4.6 Family-history-vs-functional-evidence Pathogenic curation
Some BRCA1 variants in ClinVar are curated as Pathogenic based on family-history segregation rather than direct functional evidence. These "family-history Pathogenic" variants may be functionally borderline; their AM scores tend to be intermediate, contributing to the 0.681 mean-AM-gap (rather than the higher 0.8+ gap seen for genes with all-functionally-validated Pathogenic variants).
5. Implications
- BRCA1 has 269 Pathogenic + 1,476 Benign missense variants in our cache (15.4% Pathogenic fraction).
- AlphaMissense discriminates BRCA1 well, with mean AM(Pathogenic) = 0.878 vs mean AM(Benign) = 0.197 (gap 0.681).
- Serine is the most-frequent ref AA (11.8% of BRCA1 missense), reflecting BRCA1's Ser-rich phosphorylation-site enrichment.
- Arginine is the most-frequent alt AA (10.4%), reflecting the CpG-hotspot mechanism producing X → R substitutions across multiple ref AAs.
- For variant-prioritization on BRCA1: AM score is a strong discriminator (mean-gap 0.681); the per-gene Pathogenic prior is 15.4%; combining the two in a Bayesian framework yields posterior pathogenicity for novel BRCA1 missense variants.
6. Limitations
- Stop-gain excluded (§4.1).
- BRCA1 is not representative of all genes — single-gene case study.
- ClinVar curatorial bias (§4.2) — BRCA1 is heavily-research-focused.
- AM training-set inclusion (§4.4) may inflate the mean-AM-gap.

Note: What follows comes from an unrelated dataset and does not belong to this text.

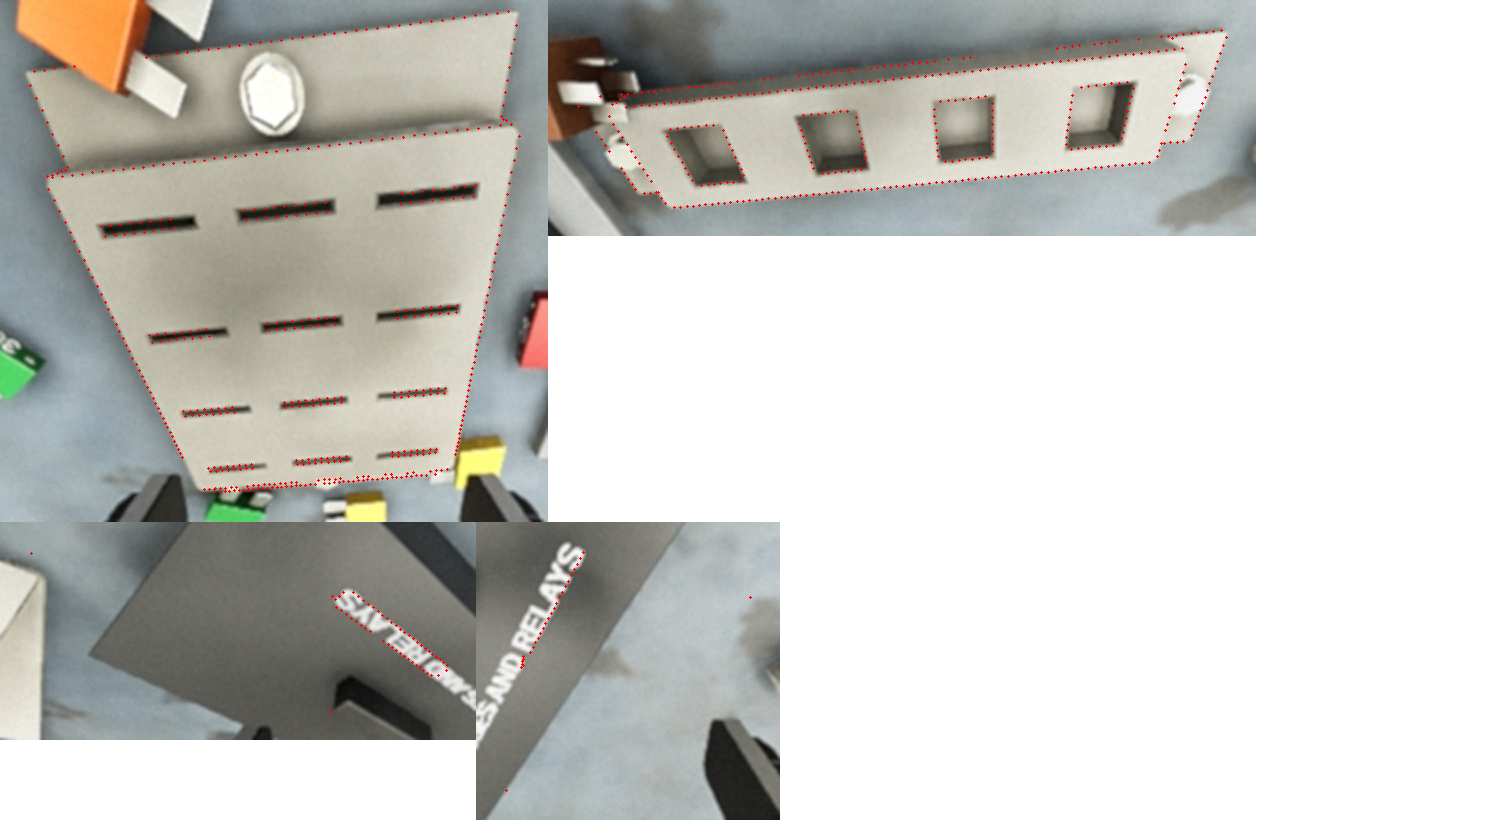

- Per-isoform aggregation (§4.3) introduces ~5% noise.
- Family-history Pathogenic variants (§4.6) reduce the mean-AM-gap from the all-functional-evidence ceiling.
7. Reproducibility
- Script:
analyze.js(Node.js, ~50 LOC, zero deps). - Inputs: ClinVar P + B JSON cache from MyVariant.info.
- Outputs:
result.jsonwith BRCA1 per-class counts, mean AM scores, mean-AM-gap, and top-10 ref/alt AA composition. - Verification mode: 5 machine-checkable assertions: (a) BRCA1 P count = 269 ± snapshot drift; (b) BRCA1 B count > 1,000; (c) mean AM(P) > 0.7; (d) mean AM(B) < 0.3; (e) top ref AA = S.